It is actually very simple. To solve an equation of the form:
x^3 + a x^2 + b x + c = 0
you follow the following steps.
First, get rid of the quadratic term
a x^2 using the substitution:
x = y - a/3
This step is analogous to how you solve the quadratic equation when you write it as a perfect square.
In this case we aren't finshed yet as the equation now is of the form:
y^3 + p y + q = 0
How do we solve this equation?
Consider the identity:
(a+b)^3 = a^3 + 3a^2b + 3ab^2 + b^3
We can rewrite the right hand side as follows:
a^3 + 3a^2b + 3ab^2 + b^3 =
a^3 + b^3 + 3ab(a+b)
So, we have:
(a+b)^3 = 3ab(a+b)+ a^3 + b^3 ---->
(a+b)^3 - 3ab(a+b) - [a^3+b^3] = 0
Of course, this equation is always satisfied whatever values for a and b you substitute in it. Now, if we choose a and b such that:
3ab = -p (1)
a^3 + b^3 = -q (2)
Then:
(a+b)^3 +p(a+b) + q = 0
so y = a + b is then the solution we are looking for.
So, it all boils down to solving equations (1) and (2) for a and b.
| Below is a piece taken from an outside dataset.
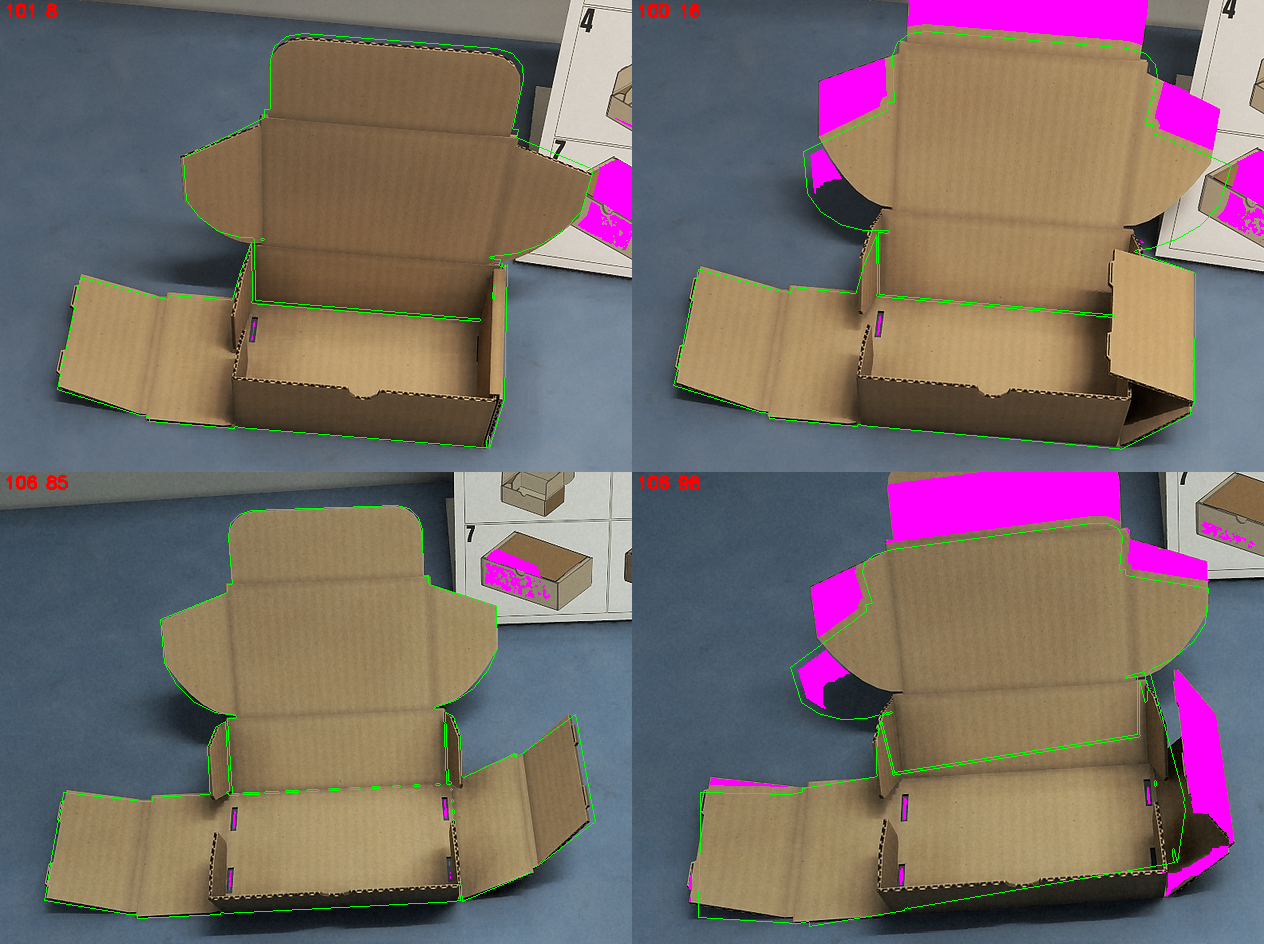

If you thake the third power of (1):
27 a^3b^3 = -p^3
So, if we put A = a^3 and B = B^3, we have:
A*B = -p^3/27
A + B = -q
If you eliminate, say, B , you get a quadratic equation for A which you know how to solve. You then only need to pay attention when you extract the cube roots to find a and b. Equation (1) has to be satisfied, which means that if you choose one of the three possible complex cube roots for A, the root for B is fixed.